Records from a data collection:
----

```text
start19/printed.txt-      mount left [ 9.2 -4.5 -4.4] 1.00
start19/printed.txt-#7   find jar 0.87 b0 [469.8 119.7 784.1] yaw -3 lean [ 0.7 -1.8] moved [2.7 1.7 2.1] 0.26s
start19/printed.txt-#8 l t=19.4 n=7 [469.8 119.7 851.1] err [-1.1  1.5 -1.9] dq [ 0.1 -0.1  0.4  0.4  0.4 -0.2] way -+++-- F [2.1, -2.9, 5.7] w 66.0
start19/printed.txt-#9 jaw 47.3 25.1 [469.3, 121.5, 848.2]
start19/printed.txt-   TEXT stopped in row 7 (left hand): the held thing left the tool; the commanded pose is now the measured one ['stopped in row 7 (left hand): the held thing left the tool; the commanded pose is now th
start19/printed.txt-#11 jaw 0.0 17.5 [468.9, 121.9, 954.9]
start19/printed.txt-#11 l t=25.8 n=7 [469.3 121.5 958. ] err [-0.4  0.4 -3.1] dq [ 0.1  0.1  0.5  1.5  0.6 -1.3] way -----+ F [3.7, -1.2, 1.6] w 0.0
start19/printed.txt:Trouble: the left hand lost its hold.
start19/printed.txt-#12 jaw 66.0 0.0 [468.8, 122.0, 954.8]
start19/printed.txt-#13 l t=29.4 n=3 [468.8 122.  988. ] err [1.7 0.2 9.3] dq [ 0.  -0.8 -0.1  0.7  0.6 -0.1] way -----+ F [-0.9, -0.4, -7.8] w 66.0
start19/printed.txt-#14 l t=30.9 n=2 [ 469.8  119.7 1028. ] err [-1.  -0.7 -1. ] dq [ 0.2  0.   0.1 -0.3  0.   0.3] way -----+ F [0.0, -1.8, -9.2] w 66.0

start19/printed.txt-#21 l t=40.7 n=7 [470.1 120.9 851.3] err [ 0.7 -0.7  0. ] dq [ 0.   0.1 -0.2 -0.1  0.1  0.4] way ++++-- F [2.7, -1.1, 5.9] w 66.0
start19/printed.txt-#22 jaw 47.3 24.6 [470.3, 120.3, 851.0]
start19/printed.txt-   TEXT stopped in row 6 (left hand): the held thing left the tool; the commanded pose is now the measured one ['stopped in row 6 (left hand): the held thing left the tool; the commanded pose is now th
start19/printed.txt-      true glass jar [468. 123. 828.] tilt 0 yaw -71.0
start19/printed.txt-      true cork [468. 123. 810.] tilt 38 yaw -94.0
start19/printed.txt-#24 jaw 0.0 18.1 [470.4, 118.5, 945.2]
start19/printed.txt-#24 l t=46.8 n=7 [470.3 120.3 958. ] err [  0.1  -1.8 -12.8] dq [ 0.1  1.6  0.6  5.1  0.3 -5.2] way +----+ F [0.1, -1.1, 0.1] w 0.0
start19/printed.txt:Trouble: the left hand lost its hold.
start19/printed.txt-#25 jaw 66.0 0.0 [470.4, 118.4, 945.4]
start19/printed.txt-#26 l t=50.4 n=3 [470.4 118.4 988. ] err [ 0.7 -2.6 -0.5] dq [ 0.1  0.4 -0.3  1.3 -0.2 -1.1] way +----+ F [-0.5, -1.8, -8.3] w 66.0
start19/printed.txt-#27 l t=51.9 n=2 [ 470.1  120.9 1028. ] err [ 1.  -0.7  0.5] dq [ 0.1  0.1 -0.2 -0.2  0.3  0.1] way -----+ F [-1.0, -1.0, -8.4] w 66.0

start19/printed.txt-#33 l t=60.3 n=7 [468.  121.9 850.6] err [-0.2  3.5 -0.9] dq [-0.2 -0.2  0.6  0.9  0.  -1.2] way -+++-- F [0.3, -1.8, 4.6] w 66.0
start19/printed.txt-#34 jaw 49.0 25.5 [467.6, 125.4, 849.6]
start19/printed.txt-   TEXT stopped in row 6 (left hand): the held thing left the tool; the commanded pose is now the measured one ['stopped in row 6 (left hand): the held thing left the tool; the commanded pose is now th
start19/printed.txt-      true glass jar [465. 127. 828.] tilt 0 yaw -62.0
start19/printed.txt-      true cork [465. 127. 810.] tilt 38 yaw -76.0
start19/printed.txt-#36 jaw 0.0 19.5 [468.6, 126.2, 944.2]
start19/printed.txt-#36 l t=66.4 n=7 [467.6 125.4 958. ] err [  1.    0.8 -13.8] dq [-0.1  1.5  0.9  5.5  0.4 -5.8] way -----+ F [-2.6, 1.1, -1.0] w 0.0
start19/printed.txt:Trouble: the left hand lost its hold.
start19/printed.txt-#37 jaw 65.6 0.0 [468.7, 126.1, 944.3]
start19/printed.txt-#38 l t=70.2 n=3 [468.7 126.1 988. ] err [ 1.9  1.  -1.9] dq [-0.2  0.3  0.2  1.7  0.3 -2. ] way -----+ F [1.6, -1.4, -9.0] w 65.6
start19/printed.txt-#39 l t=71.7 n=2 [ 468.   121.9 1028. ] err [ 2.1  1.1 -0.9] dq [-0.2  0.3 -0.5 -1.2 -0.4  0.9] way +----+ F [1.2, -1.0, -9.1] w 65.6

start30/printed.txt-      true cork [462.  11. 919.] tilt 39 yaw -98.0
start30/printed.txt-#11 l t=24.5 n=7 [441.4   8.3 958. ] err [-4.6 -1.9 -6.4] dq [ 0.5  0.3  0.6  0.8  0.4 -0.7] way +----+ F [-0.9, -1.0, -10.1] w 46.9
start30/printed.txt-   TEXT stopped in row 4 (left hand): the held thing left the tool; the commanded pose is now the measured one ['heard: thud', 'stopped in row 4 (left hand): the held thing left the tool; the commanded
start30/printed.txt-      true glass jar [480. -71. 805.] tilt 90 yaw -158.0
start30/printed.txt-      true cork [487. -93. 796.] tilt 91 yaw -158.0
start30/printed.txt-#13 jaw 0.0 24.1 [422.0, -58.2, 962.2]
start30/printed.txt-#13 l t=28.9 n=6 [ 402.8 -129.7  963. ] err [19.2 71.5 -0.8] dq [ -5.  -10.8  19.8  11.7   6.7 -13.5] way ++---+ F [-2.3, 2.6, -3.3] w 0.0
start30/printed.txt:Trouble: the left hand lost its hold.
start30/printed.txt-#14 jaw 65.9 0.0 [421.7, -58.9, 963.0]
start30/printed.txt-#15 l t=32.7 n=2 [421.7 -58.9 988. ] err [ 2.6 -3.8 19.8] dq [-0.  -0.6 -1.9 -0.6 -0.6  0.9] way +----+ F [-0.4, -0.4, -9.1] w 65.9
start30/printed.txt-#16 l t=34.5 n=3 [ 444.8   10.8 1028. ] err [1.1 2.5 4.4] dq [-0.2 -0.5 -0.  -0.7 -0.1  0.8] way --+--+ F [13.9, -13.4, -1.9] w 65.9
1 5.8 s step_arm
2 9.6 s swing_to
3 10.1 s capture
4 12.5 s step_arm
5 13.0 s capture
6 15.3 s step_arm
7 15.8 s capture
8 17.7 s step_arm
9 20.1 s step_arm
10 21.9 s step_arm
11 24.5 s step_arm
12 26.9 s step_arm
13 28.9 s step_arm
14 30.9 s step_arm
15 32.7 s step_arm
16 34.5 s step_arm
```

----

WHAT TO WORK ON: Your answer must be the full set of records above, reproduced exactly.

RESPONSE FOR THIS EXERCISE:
```text
start19/printed.txt-      mount left [ 9.2 -4.5 -4.4] 1.00
start19/printed.txt-#7   find jar 0.87 b0 [469.8 119.7 784.1] yaw -3 lean [ 0.7 -1.8] moved [2.7 1.7 2.1] 0.26s
start19/printed.txt-#8 l t=19.4 n=7 [469.8 119.7 851.1] err [-1.1  1.5 -1.9] dq [ 0.1 -0.1  0.4  0.4  0.4 -0.2] way -+++-- F [2.1, -2.9, 5.7] w 66.0
start19/printed.txt-#9 jaw 47.3 25.1 [469.3, 121.5, 848.2]
start19/printed.txt-   TEXT stopped in row 7 (left hand): the held thing left the tool; the commanded pose is now the measured one ['stopped in row 7 (left hand): the held thing left the tool; the commanded pose is now th
start19/printed.txt-#11 jaw 0.0 17.5 [468.9, 121.9, 954.9]
start19/printed.txt-#11 l t=25.8 n=7 [469.3 121.5 958. ] err [-0.4  0.4 -3.1] dq [ 0.1  0.1  0.5  1.5  0.6 -1.3] way -----+ F [3.7, -1.2, 1.6] w 0.0
start19/printed.txt:Trouble: the left hand lost its hold.
start19/printed.txt-#12 jaw 66.0 0.0 [468.8, 122.0, 954.8]
start19/printed.txt-#13 l t=29.4 n=3 [468.8 122.  988. ] err [1.7 0.2 9.3] dq [ 0.  -0.8 -0.1  0.7  0.6 -0.1] way -----+ F [-0.9, -0.4, -7.8] w 66.0
start19/printed.txt-#14 l t=30.9 n=2 [ 469.8  119.7 1028. ] err [-1.  -0.7 -1. ] dq [ 0.2  0.   0.1 -0.3  0.   0.3] way -----+ F [0.0, -1.8, -9.2] w 66.0

start19/printed.txt-#21 l t=40.7 n=7 [470.1 120.9 851.3] err [ 0.7 -0.7  0. ] dq [ 0.   0.1 -0.2 -0.1  0.1  0.4] way ++++-- F [2.7, -1.1, 5.9] w 66.0
start19/printed.txt-#22 jaw 47.3 24.6 [470.3, 120.3, 851.0]
start19/printed.txt-   TEXT stopped in row 6 (left hand): the held thing left the tool; the commanded pose is now the measured one ['stopped in row 6 (left hand): the held thing left the tool; the commanded pose is now th
start19/printed.txt-      true glass jar [468. 123. 828.] tilt 0 yaw -71.0
start19/printed.txt-      true cork [468. 123. 810.] tilt 38 yaw -94.0
start19/printed.txt-#24 jaw 0.0 18.1 [470.4, 118.5, 945.2]
start19/printed.txt-#24 l t=46.8 n=7 [470.3 120.3 958. ] err [  0.1  -1.8 -12.8] dq [ 0.1  1.6  0.6  5.1  0.3 -5.2] way +----+ F [0.1, -1.1, 0.1] w 0.0
start19/printed.txt:Trouble: the left hand lost its hold.
start19/printed.txt-#25 jaw 66.0 0.0 [470.4, 118.4, 945.4]
start19/printed.txt-#26 l t=50.4 n=3 [470.4 118.4 988. ] err [ 0.7 -2.6 -0.5] dq [ 0.1  0.4 -0.3  1.3 -0.2 -1.1] way +----+ F [-0.5, -1.8, -8.3] w 66.0
start19/printed.txt-#27 l t=51.9 n=2 [ 470.1  120.9 1028. ] err [ 1.  -0.7  0.5] dq [ 0.1  0.1 -0.2 -0.2  0.3  0.1] way -----+ F [-1.0, -1.0, -8.4] w 66.0

start19/printed.txt-#33 l t=60.3 n=7 [468.  121.9 850.6] err [-0.2  3.5 -0.9] dq [-0.2 -0.2  0.6  0.9  0.  -1.2] way -+++-- F [0.3, -1.8, 4.6] w 66.0
start19/printed.txt-#34 jaw 49.0 25.5 [467.6, 125.4, 849.6]
start19/printed.txt-   TEXT stopped in row 6 (left hand): the held thing left the tool; the commanded pose is now the measured one ['stopped in row 6 (left hand): the held thing left the tool; the commanded pose is now th
start19/printed.txt-      true glass jar [465. 127. 828.] tilt 0 yaw -62.0
start19/printed.txt-      true cork [465. 127. 810.] tilt 38 yaw -76.0
start19/printed.txt-#36 jaw 0.0 19.5 [468.6, 126.2, 944.2]
start19/printed.txt-#36 l t=66.4 n=7 [467.6 125.4 958. ] err [  1.    0.8 -13.8] dq [-0.1  1.5  0.9  5.5  0.4 -5.8] way -----+ F [-2.6, 1.1, -1.0] w 0.0
start19/printed.txt:Trouble: the left hand lost its hold.
start19/printed.txt-#37 jaw 65.6 0.0 [468.7, 126.1, 944.3]
start19/printed.txt-#38 l t=70.2 n=3 [468.7 126.1 988. ] err [ 1.9  1.  -1.9] dq [-0.2  0.3  0.2  1.7  0.3 -2. ] way -----+ F [1.6, -1.4, -9.0] w 65.6
start19/printed.txt-#39 l t=71.7 n=2 [ 468.   121.9 1028. ] err [ 2.1  1.1 -0.9] dq [-0.2  0.3 -0.5 -1.2 -0.4  0.9] way +----+ F [1.2, -1.0, -9.1] w 65.6

start30/printed.txt-      true cork [462.  11. 919.] tilt 39 yaw -98.0
start30/printed.txt-#11 l t=24.5 n=7 [441.4   8.3 958. ] err [-4.6 -1.9 -6.4] dq [ 0.5  0.3  0.6  0.8  0.4 -0.7] way +----+ F [-0.9, -1.0, -10.1] w 46.9
start30/printed.txt-   TEXT stopped in row 4 (left hand): the held thing left the tool; the commanded pose is now the measured one ['heard: thud', 'stopped in row 4 (left hand): the held thing left the tool; the commanded
start30/printed.txt-      true glass jar [480. -71. 805.] tilt 90 yaw -158.0
start30/printed.txt-      true cork [487. -93. 796.] tilt 91 yaw -158.0
start30/printed.txt-#13 jaw 0.0 24.1 [422.0, -58.2, 962.2]
start30/printed.txt-#13 l t=28.9 n=6 [ 402.8 -129.7  963. ] err [19.2 71.5 -0.8] dq [ -5.  -10.8  19.8  11.7   6.7 -13.5] way ++---+ F [-2.3, 2.6, -3.3] w 0.0
start30/printed.txt:Trouble: the left hand lost its hold.
start30/printed.txt-#14 jaw 65.9 0.0 [421.7, -58.9, 963.0]
start30/printed.txt-#15 l t=32.7 n=2 [421.7 -58.9 988. ] err [ 2.6 -3.8 19.8] dq [-0.  -0.6 -1.9 -0.6 -0.6  0.9] way +----+ F [-0.4, -0.4, -9.1] w 65.9
start30/printed.txt-#16 l t=34.5 n=3 [ 444.8   10.8 1028. ] err [1.1 2.5 4.4] dq [-0.2 -0.5 -0.  -0.7 -0.1  0.8] way --+--+ F [13.9, -13.4, -1.9] w 65.9
1 5.8 s step_arm
2 9.6 s swing_to
3 10.1 s capture
4 12.5 s step_arm
5 13.0 s capture
6 15.3 s step_arm
7 15.8 s capture
8 17.7 s step_arm
9 20.1 s step_arm
10 21.9 s step_arm
11 24.5 s step_arm
12 26.9 s step_arm
13 28.9 s step_arm
14 30.9 s step_arm
15 32.7 s step_arm
16 34.5 s step_arm
```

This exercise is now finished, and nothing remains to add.